Bus stopping

  • 27 April 2010

Trusts in the North West of England are being given the option of getting off the ‘Lorenzo bus’ and being told that they will no longer face penalties if they decide to do so.

E-Health Insider has learned that NHS bosses hope as many as 30 trusts will either volunteer or be persuaded to opt out of taking the strategic electronic patient record that CSC is due to deliver across the North, Midlands and East of England.

The search for volunteers to opt out of taking the late-running iSoft system in the North West appears to be part of a wider ‘de-scoping’ in the NME, driven by the Treasury’s demand for £600m of savings from the National Programme for IT in the NHS.

The Budget indicated that NHS Connecting for Health has round savings of £100m. BT’s March deal for London traded £112m of savings for a reduced number of hospital Cerner implementations. Assuming a new NME LSP deal is signed, the NME is likely to need to find £300m of savings.

Breaking down

Earlier this year, EHI reported that much of the clinical functionality planned for Lorenzo, including theatres, maternity, inpatient electronic prescribing and GP integration, had been dropped.

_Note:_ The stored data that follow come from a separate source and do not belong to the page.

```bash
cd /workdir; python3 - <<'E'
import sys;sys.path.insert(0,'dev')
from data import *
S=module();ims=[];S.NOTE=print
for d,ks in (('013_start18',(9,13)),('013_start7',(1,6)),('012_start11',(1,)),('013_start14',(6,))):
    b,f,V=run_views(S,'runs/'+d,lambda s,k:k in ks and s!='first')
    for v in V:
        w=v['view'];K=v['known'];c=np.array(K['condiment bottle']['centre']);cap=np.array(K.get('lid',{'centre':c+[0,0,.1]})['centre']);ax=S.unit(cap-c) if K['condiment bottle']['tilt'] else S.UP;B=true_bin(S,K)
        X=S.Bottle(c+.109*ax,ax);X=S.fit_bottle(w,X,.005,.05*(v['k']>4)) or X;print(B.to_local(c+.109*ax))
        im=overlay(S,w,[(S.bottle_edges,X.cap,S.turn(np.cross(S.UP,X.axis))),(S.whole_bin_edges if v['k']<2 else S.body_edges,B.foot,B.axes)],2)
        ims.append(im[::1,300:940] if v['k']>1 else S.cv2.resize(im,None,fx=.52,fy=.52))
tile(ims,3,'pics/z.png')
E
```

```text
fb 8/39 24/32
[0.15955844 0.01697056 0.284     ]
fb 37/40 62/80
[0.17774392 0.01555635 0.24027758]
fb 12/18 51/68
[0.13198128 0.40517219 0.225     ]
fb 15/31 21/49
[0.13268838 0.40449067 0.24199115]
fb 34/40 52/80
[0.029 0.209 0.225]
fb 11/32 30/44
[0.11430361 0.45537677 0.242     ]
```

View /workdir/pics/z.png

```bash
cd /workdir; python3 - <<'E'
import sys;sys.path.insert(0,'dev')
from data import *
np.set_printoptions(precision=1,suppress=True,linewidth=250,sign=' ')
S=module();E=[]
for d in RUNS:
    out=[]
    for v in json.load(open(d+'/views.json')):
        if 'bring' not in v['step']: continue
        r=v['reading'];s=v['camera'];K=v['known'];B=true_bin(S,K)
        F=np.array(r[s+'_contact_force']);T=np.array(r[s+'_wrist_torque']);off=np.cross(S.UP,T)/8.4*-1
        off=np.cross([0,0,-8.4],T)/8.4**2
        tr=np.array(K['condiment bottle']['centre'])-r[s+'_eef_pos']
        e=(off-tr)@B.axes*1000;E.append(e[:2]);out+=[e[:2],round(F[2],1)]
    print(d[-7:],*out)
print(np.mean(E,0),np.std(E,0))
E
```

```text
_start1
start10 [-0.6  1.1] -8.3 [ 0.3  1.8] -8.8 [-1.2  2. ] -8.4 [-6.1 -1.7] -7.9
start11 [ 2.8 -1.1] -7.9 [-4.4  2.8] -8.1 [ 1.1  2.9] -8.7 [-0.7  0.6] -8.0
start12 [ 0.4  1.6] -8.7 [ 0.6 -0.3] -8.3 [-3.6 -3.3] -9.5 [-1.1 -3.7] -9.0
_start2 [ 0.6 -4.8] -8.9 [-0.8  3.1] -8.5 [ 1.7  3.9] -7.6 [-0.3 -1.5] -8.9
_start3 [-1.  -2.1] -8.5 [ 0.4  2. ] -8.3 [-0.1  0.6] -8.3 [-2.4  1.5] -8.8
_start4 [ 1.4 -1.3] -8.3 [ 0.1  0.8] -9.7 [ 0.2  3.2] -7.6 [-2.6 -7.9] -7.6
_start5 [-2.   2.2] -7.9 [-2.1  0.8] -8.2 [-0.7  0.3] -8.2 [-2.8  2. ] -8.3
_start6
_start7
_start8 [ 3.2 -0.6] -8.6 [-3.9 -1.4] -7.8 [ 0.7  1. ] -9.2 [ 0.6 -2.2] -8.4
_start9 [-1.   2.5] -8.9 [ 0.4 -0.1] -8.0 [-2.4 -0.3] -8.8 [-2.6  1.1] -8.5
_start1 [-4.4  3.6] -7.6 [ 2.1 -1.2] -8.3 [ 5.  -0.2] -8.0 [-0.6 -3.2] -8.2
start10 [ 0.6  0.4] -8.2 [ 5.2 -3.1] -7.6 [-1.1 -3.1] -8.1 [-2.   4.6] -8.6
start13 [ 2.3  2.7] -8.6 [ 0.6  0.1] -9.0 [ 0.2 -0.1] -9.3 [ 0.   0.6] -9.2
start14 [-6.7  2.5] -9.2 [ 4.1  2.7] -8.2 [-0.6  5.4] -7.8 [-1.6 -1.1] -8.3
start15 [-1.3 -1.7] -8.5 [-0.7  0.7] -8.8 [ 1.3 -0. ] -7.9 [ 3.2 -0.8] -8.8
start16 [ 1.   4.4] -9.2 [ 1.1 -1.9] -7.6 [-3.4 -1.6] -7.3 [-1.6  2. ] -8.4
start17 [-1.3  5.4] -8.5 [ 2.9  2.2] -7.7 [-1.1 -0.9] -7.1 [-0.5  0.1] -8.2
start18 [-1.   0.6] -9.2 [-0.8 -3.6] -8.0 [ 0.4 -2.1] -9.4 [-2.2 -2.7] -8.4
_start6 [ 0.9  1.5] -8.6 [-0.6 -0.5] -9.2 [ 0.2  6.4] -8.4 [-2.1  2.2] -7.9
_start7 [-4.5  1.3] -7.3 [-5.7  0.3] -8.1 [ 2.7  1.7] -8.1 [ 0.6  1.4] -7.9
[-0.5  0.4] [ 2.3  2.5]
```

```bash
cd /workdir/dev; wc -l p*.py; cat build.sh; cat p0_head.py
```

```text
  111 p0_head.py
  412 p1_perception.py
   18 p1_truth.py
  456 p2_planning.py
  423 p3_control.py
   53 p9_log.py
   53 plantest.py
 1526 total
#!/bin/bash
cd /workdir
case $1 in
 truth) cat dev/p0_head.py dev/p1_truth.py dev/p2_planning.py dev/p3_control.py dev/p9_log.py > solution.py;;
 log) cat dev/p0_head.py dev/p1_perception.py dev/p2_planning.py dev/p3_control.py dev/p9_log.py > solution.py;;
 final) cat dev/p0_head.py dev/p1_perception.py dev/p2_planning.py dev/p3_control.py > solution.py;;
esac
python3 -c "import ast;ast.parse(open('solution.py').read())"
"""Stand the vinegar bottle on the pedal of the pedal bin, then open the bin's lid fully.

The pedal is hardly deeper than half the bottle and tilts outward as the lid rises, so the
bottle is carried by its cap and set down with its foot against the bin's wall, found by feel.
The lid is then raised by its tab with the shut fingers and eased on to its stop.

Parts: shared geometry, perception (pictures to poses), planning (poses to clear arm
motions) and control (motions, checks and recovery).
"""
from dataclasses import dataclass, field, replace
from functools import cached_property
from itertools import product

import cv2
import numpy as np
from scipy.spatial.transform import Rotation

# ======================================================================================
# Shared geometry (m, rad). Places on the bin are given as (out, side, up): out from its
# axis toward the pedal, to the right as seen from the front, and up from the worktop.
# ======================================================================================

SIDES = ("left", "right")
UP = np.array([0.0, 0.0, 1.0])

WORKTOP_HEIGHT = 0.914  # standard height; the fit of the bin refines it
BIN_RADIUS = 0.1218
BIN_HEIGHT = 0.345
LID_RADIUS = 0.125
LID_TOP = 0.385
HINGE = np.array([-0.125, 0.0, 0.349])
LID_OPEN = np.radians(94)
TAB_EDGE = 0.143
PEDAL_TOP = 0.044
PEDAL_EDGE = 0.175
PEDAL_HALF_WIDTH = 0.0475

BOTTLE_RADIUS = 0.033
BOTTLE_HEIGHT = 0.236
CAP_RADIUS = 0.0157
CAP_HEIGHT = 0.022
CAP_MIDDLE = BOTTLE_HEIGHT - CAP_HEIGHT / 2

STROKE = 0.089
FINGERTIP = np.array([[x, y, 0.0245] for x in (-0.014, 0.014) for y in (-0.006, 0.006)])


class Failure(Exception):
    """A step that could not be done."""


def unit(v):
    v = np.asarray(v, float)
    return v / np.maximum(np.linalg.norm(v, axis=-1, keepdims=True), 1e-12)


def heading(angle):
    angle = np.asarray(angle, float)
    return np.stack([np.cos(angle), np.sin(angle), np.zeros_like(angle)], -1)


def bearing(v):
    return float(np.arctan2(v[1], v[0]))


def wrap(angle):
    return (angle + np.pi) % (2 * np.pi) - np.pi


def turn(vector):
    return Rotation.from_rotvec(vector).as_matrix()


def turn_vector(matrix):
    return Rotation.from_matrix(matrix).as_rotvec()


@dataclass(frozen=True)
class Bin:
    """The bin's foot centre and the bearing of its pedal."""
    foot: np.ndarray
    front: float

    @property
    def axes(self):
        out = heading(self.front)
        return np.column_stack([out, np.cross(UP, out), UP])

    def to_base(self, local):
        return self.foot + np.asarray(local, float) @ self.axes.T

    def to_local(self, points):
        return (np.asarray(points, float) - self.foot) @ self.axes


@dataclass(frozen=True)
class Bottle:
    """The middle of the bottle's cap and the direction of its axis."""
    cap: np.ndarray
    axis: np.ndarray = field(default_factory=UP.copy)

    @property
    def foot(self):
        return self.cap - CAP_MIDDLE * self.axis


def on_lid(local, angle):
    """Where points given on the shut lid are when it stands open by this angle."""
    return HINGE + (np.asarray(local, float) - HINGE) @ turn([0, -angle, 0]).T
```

The reduced functionality put the benefits of the system in doubt for many trusts, although it appears that some has been put back in.

A letter sent by the chief executive of NHS North West says: “From the initial scope discussions on which you were briefed, a revised scope has now been agreed. The revised position now brings theatres, maternity, multi resource scheduling, child health and disconnected mobile working back into scope.”

However, the letter also asks trusts “whether [they] intend to formally withdraw from the programme” and says that “a trust’s financial liability will only occur when you have committed to a project and signed the project initiation document.”

This suggests that most trusts would not face penalties for giving up the commitment to take Lorenzo, although they would need to fund alternatives. It is also understood that trusts staying on the ‘Lorenzo bus’ will receive central funding for the deployment, but that data migration and readiness costs may have to be met locally.

One source told EHI: “These proposals have been generally discussed with a member of the CfH area teams and trust IT management.

“It was made clear that trusts could still opt to stay in the operational implementation plan for Lorenzo and have an opt out at a later stage if the Lorenzo dates slipped too far or the functionality provided was too little – but only if they had not signed up to a project initiation document.”

Steering clear

As things stand, it appears only a few trusts have stepped off. The letter says: “based upon CIO discussions we have indicated that all but six or seven of the NHS North West organisations would stay within the programme.”

A spokesperson for NHS North West declined to say how many trusts had opted out so far. However, they confirmed that the SHA had been approaching trusts on their IT future plans.

The spokesperson said: “NHS North West is committed to the delivery Lorenzo Regional Care in the region. A review of the deployment plan is currently underway and, therefore, the SHA has been in contact with trusts in order to establish the best way forward.”

Trusts in the North West that have already committed to other solutions include Blackpool, Fylde and Wyre Hospitals NHS Foundation Trust which signed a deal with Alert last year, Wirral University Teaching Hospital NHS Foundation Trust, which is implementing Cerner Millennium, and Wrightington, Wigan and Leigh NHS Foundation Trust, which is currently out to tender.

EHI understands that, depending on the outcome of the renegotiated contract with CSC, similar letters are likely to be sent out to the trusts across the rest of the NME.

There has also been increasing speculation that a renegotiated deal may see CSC losing its contract to provide acute systems across the whole of the NME, instead providing the system across parts of the region, along with its GP systems contract.

The letter says: “In addition to this there is the opportunity for a limited number of organisations to take TPP SystmOne community, hospital and child health solution within total contract value.”

Left behind

Several trusts have told EHI that they have been left in limbo following the failure of University Hospitals of Morecambe Bay NHS Trust to go live with Lorenzo Regional Care Release 1.9 at the end of March and the resulting decision by the Department of Health not to award CSC a renegotiated LSP deal.

One trust IT manager, said: “[DH chief information officer] Christine Connelly did not sign up to the revised CSC contract and it is no longer clear what Lorenzo is or is planned to be. The election was announced and now no one knows anything.”

Christine Walters, associate director of IM&T at Pennine Acute Hospitals NHS Trust, which remains committed to NPfIT, added: “Nobody is really telling us anything. It’s all very vague and little is being said about what is going on at Morecambe Bay or what it means for the trusts expecting to get Lorenzo.”

Mark Thomas, head of North Cumbria Informatics Service at North Cumbria University Hospitals NHS Trust said: “The SHA has asked for commitment in terms of ‘are you in or are you out’ at chief executive level and we’re very much committing ourselves to sitting on the fence on this one.

“We will definitely not be looking at a Lorenzo implementation until at least 2013 and that is caveated around the cost of implementation, which is very large compared to the benefits coming back.”

CfH said it was unable to comment because it is still in negotiations with CSC.